To examine ways of increasing organ donation, the Israeli National Transplant Council established a committee of stakeholders and relevant experts to give recommendations. The committee included transplant physicians and coordinators, lawyers, philosophers, ethicists, and representatives of the main religions. The discussions of the committee resulted in a new law, the Organ Transplant Act 2008, which governs a range of activities in relation to both deceased and living donation that came into effect in January 2010 (6). Within the new law, a pioneering priority points system is introduced, intended to motivate individuals to sign donor cards or to consent to donations of the organs of deceased first-degree relatives. The latter is of great importance because the Israeli approach to organ donation is based on an opt-in system in which the consent of first-degree relatives is obtained in practice even when the deceased has signed a donor card (7). Although a variety of incentives for organ donation, including the allocation of bonus priority points, have been considered elsewhere (8–11), Israel is the first country to implement a system which incorporates these (12).
The Israeli Act does not enshrine the details of a priority points system into statute but rather sets them out at a policy level (13, 14). Section 9(b)4 of the Act authorizes the Steering Committee for the National Transplant Center to “draw up directives in the matter of the allocation of organs” (6). When drawing up these directives, the Act stipulates that the Committee must take into account consent to postmortem donation given during a person’s lifetime, actual deceased donations of first-degree relatives, and undirected living donations (6). It is on the basis of these statutory provisions that the new scheme has been devised based on a tiered system of priority that includes the following: (a) maximum priority; (b) regular priority; and (c) second priority (13, 14). Maximum priority is granted to candidates if (a) consent has been given for organ donation from a deceased first-degree relative or (b) they donated a kidney, a liver lobe, or a lung lobe in the course of their life to a nonspecified recipient. Regular priority is granted to candidates who hold a donor card, that is, those who have consented to donate their organs after their death. Second priority is granted to candidates with a first-degree relative who holds a donor card, even if they do not hold a donor card themselves. The rationale behind this principle is that in the past, Israelis who signed a card have systematically consented to donate the organs of a first-degree relative after death, even if the deceased herself did not sign a card. We should note, however, that priority points are given for only one relative and cannot be accumulated if more than one relative has signed a donor card.

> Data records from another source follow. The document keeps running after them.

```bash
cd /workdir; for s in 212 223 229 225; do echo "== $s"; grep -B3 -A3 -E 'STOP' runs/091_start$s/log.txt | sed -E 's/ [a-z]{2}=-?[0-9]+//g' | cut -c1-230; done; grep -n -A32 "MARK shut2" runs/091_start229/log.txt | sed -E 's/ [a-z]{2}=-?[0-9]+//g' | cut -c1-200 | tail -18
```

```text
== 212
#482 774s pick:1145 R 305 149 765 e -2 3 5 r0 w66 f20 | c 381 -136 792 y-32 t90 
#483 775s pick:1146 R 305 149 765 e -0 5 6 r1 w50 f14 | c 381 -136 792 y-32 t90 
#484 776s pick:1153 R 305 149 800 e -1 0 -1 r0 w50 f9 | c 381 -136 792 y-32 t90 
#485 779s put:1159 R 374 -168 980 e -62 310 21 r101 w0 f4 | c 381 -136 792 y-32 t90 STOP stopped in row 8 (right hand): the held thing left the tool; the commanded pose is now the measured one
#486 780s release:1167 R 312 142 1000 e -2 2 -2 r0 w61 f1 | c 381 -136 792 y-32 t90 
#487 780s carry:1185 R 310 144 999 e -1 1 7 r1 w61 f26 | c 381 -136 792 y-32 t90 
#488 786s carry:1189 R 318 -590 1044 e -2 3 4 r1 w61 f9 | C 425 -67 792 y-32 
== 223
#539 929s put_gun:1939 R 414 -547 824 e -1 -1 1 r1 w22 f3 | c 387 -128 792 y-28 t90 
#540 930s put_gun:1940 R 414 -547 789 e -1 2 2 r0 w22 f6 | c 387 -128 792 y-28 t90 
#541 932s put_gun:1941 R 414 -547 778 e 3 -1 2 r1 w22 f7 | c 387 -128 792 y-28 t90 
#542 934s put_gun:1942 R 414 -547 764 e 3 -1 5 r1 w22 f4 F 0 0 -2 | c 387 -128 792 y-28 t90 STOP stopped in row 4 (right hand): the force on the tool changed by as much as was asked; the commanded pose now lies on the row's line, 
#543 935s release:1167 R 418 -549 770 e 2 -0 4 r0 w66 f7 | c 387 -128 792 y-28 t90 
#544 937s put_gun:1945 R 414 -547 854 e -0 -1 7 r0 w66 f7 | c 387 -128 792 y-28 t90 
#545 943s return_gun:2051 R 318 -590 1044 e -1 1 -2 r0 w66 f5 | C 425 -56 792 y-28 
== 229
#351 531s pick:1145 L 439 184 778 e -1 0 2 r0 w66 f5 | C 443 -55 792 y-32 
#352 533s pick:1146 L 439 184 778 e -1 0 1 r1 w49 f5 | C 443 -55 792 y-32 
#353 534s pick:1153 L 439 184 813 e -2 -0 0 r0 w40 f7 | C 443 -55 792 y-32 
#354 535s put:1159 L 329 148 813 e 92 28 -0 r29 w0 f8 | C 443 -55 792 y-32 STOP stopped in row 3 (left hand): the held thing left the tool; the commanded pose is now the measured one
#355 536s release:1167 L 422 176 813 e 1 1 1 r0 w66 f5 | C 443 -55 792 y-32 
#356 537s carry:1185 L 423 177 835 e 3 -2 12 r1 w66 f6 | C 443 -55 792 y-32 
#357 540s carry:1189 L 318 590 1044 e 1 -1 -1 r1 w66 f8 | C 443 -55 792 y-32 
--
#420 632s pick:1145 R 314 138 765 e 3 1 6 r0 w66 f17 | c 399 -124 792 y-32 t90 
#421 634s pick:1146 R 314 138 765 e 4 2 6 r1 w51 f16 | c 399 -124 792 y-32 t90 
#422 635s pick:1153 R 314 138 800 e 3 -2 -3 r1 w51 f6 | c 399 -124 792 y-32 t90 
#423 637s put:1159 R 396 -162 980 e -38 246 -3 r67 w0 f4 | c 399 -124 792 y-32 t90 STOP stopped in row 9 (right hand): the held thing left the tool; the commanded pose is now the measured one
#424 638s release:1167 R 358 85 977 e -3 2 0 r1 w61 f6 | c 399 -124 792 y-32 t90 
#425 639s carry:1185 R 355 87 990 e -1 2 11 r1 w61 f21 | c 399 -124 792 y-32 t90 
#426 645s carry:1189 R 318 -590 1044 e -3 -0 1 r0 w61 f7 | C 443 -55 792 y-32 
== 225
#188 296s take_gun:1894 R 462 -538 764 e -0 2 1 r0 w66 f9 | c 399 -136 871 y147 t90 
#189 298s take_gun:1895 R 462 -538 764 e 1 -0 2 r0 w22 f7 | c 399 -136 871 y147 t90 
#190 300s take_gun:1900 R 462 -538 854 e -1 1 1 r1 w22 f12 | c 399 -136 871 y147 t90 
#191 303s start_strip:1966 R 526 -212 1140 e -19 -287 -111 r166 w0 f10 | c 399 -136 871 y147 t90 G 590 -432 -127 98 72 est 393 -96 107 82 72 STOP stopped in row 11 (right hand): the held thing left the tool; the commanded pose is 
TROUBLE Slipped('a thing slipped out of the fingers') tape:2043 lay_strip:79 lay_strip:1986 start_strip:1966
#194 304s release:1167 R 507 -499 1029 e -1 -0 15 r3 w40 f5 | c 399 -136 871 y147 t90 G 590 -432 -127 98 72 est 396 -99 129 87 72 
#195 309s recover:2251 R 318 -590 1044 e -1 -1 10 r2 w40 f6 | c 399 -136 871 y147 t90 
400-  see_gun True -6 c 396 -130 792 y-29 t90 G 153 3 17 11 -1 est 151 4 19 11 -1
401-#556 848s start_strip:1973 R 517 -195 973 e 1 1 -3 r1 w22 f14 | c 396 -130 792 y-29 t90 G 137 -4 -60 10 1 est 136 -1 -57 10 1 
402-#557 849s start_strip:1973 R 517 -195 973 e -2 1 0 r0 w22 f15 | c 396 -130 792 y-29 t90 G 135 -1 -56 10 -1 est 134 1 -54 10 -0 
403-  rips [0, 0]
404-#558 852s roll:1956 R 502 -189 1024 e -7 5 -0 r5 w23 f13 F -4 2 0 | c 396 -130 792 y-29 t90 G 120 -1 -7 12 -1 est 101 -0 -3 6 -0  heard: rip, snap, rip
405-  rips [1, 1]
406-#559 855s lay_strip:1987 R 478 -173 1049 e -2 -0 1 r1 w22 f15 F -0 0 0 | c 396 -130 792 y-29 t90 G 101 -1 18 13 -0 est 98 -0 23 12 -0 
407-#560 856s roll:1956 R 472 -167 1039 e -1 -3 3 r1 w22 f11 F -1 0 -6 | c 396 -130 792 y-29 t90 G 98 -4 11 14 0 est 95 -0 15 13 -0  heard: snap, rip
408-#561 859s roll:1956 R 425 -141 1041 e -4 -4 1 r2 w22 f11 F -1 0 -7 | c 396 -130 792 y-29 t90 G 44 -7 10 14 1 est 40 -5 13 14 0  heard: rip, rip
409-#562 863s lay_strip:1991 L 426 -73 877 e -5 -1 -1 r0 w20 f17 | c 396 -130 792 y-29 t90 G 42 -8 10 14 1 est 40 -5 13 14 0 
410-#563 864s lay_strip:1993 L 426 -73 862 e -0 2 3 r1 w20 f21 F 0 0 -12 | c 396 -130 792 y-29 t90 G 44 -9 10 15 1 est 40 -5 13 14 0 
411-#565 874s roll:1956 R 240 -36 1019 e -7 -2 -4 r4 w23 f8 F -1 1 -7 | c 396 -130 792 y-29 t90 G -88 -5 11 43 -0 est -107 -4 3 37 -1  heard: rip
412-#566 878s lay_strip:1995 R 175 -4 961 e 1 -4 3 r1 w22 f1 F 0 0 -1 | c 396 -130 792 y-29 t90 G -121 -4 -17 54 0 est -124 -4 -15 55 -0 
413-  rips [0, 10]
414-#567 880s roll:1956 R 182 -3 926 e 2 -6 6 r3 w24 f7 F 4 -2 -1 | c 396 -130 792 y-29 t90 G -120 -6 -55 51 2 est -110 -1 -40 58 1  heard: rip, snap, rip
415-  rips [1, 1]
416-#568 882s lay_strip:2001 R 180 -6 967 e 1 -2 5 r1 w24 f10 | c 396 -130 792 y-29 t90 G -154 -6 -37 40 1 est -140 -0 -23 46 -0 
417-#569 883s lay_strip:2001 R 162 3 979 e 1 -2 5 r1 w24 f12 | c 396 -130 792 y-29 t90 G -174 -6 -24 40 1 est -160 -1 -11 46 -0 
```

Hence, potential donors and their first-degree relatives receive priority points should they need an organ. Those who already hold an organ donor card or who signed up for one before December 31, 2011 will be entitled to their priority points after a waiting period of 1 year and those who signed up after that date will be eligible after a waiting period of 3 years (15). In relation to living donation, those who direct their organ to a particular recipient receive no priority, while those who donate to an unspecified recipient receive maximum priority points should they ever need an organ. Points cannot be accumulated if an individual falls under more than one criterion. In such a case, the highest number of points obtained through any one criterion prevails. Thus, the points system acts as a tie breaker in allocating an organ to patients of equal medical need.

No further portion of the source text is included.